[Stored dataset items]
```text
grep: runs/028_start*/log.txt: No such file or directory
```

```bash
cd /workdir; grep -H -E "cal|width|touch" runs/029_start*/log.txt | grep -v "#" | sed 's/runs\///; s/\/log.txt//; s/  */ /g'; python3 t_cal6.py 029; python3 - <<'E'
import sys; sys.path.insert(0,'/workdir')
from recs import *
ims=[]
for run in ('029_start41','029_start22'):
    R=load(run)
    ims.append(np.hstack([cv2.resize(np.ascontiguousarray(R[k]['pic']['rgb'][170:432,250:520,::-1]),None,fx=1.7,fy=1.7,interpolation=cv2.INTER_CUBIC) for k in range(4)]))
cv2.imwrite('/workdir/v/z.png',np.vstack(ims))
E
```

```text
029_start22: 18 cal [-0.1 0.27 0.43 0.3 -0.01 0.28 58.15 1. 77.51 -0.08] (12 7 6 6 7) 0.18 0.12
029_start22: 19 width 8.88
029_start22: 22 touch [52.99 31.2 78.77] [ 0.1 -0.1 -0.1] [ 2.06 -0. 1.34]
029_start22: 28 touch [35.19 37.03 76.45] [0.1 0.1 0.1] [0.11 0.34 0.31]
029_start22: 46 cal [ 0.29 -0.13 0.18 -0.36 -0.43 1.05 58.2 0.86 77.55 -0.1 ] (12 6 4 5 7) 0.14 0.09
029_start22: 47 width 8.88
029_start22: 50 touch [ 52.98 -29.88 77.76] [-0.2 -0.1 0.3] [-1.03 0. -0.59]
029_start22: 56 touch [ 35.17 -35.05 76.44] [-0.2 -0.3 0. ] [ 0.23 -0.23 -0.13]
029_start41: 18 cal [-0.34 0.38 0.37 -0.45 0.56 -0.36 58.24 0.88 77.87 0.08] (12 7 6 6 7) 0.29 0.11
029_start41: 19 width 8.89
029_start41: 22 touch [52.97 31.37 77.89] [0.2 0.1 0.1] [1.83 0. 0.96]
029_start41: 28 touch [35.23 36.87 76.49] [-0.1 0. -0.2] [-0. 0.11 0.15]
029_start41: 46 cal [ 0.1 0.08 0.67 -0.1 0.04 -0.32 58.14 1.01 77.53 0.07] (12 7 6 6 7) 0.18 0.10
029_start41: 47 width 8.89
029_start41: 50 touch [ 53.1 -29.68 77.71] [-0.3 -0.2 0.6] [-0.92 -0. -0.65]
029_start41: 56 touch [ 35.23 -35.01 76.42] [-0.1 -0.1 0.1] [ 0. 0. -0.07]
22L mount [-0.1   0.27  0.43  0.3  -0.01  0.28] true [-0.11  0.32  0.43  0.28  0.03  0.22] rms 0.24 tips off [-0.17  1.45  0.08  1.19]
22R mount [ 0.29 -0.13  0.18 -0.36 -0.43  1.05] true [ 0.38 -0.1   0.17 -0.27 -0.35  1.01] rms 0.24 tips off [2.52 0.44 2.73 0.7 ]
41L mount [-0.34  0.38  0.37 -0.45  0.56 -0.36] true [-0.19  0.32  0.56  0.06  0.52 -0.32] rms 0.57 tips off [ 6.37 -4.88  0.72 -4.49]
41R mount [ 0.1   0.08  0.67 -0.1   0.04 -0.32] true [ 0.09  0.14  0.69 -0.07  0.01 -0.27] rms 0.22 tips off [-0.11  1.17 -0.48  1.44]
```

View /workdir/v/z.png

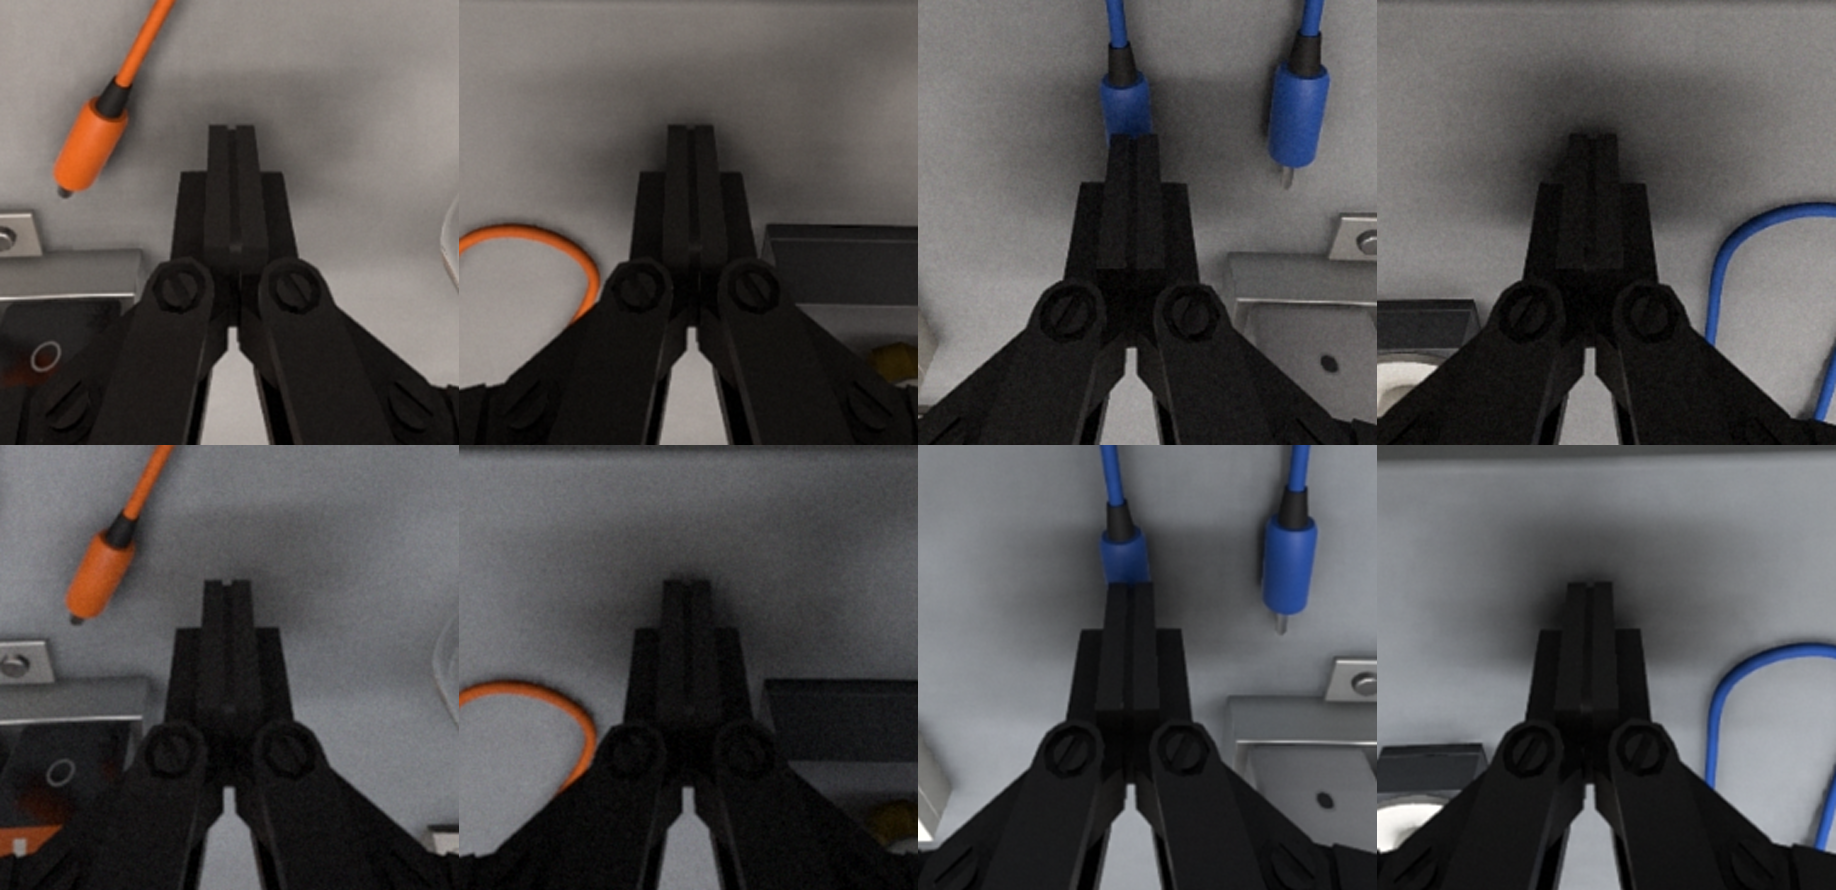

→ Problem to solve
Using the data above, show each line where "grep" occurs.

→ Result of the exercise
grep: runs/028_start*/log.txt: No such file or directory
cd /workdir; grep -H -E "cal|width|touch" runs/029_start*/log.txt | grep -v "#" | sed 's/runs\///; s/\/log.txt//; s/  */ /g'; python3 t_cal6.py 029; python3 - <<'E'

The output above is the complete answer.